This syndrome affects the brain’s neurons and is a genetic disorder. Symptoms may include laughing frequently, slow physical and mental growth, seizures, and speech difficulties especially in children.
Detecting Angelman Syndrome is easy if you know the signs to look out for. Although genetic testing is best for more conclusive results. PET Scans are used to look at the brain function and follow biochemical and molecular processes in the patients.
PET Scans use small amounts of radioactive tracers to bind molecules in the area injected hence releasing radiation. This is then picked up by the scanner and images are produced on a computer after which the results are interpreted by a radiologist.

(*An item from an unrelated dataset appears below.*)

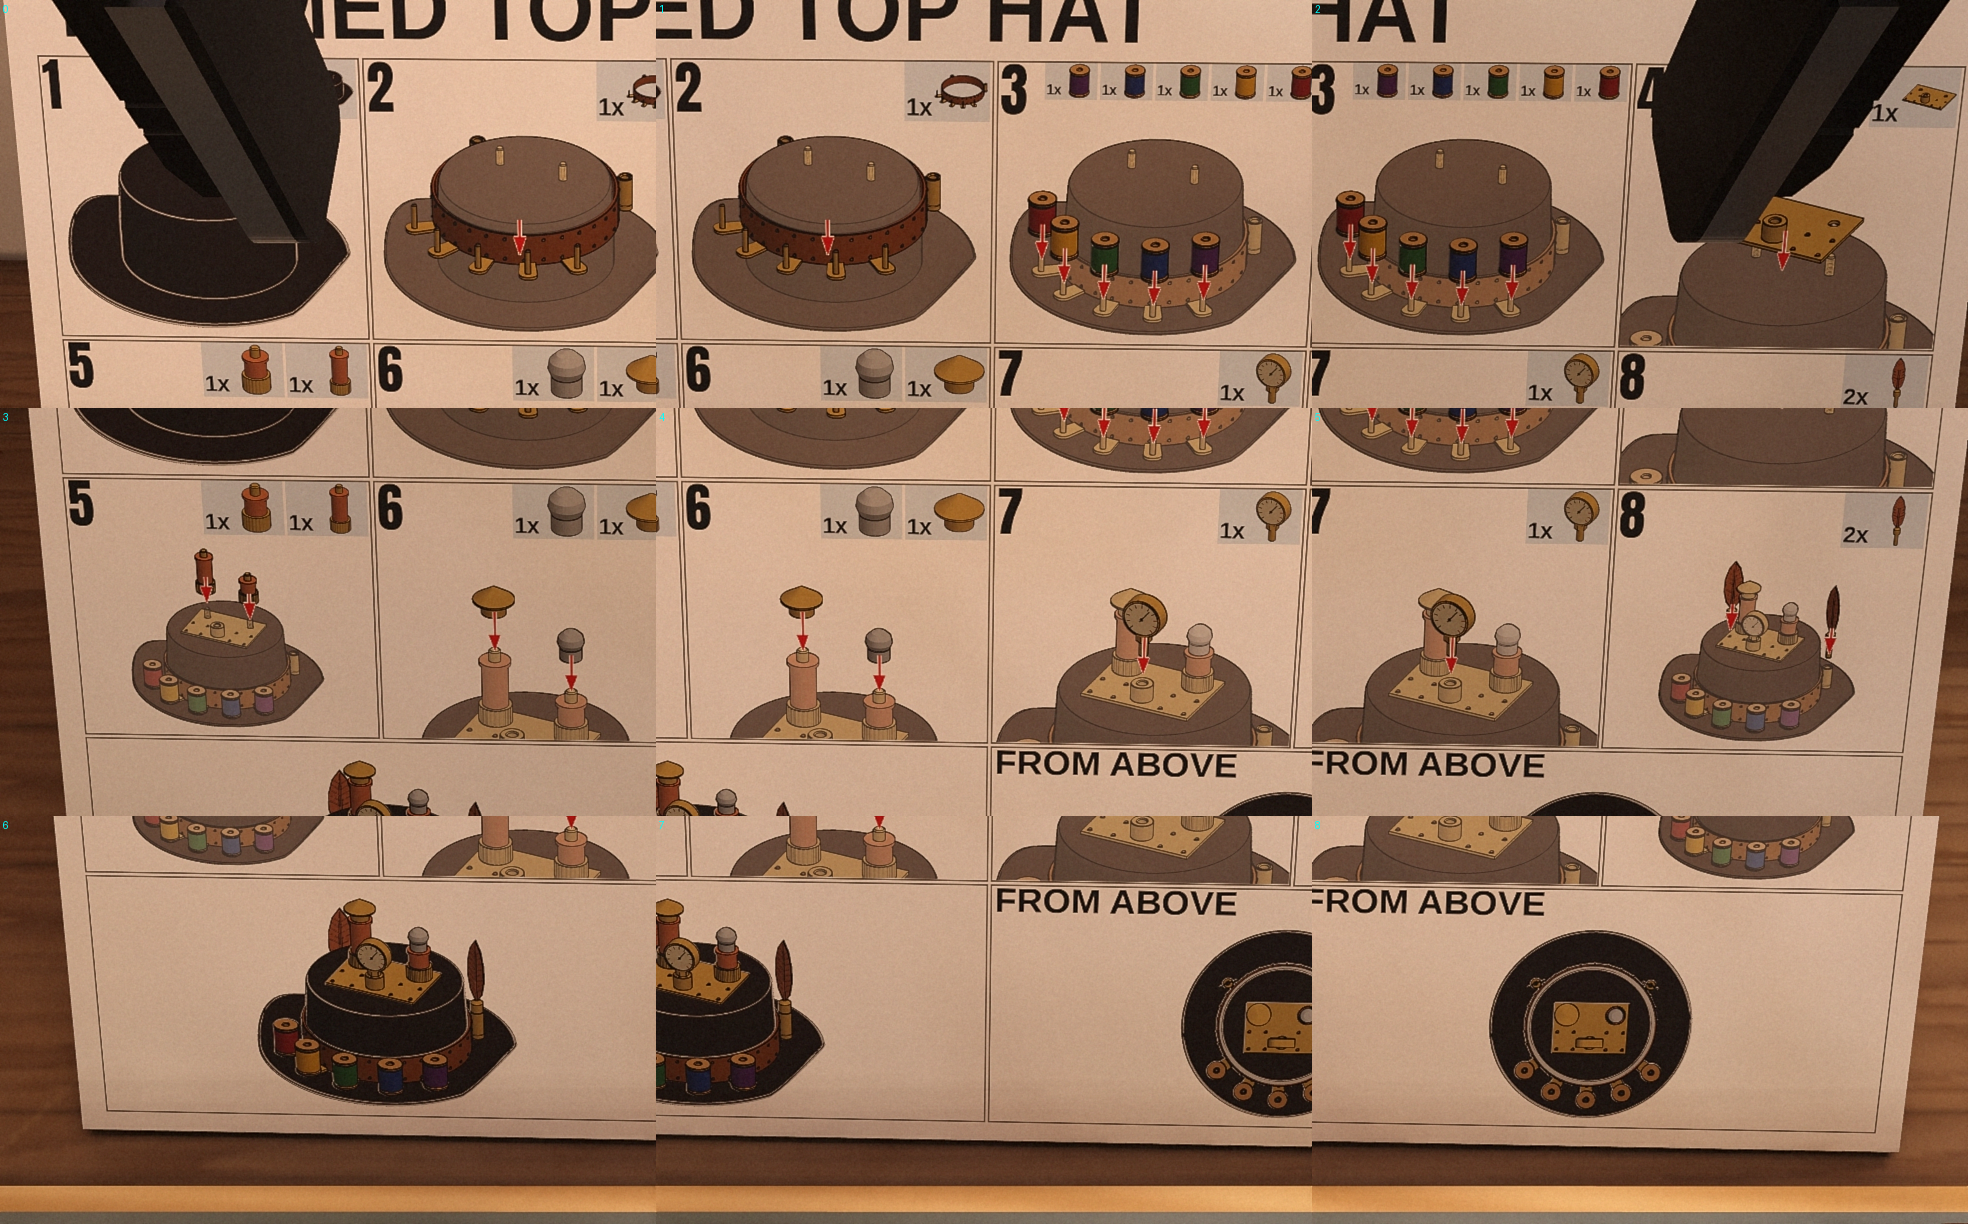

So how can a PET Scan detect Angelman Syndrome? The reason why this syndrome occurs is because a gene called UBE3A is deleted from the DNA of the patient. Neurotransmitters that prevent are responsible for emotions such as happiness and joy bind GABA-A receptors.
This targets the affected region and shows whether these receptors are working or not. This along with results from genetic testing confirms the diagnosis of Angelman Syndrome.
PET scan imaging offers more depth in understanding the changes in the brain’s anatomy including detecting Angelman Syndrome. PET scanning can detect the amount of white matter the brain has and myelination.
Before a PET Scan you are instructed to avoid exercising heavily a couple of days before the day of testing, and avoid food hours before the scan. Inform the radiologist if you are on any medication or are prone to allergic reactions.
This will help the radiologist better understand the results if at all these are picked up by the PET scanner. Try to relax and breath in and out before, at least it is not an invasive procedure.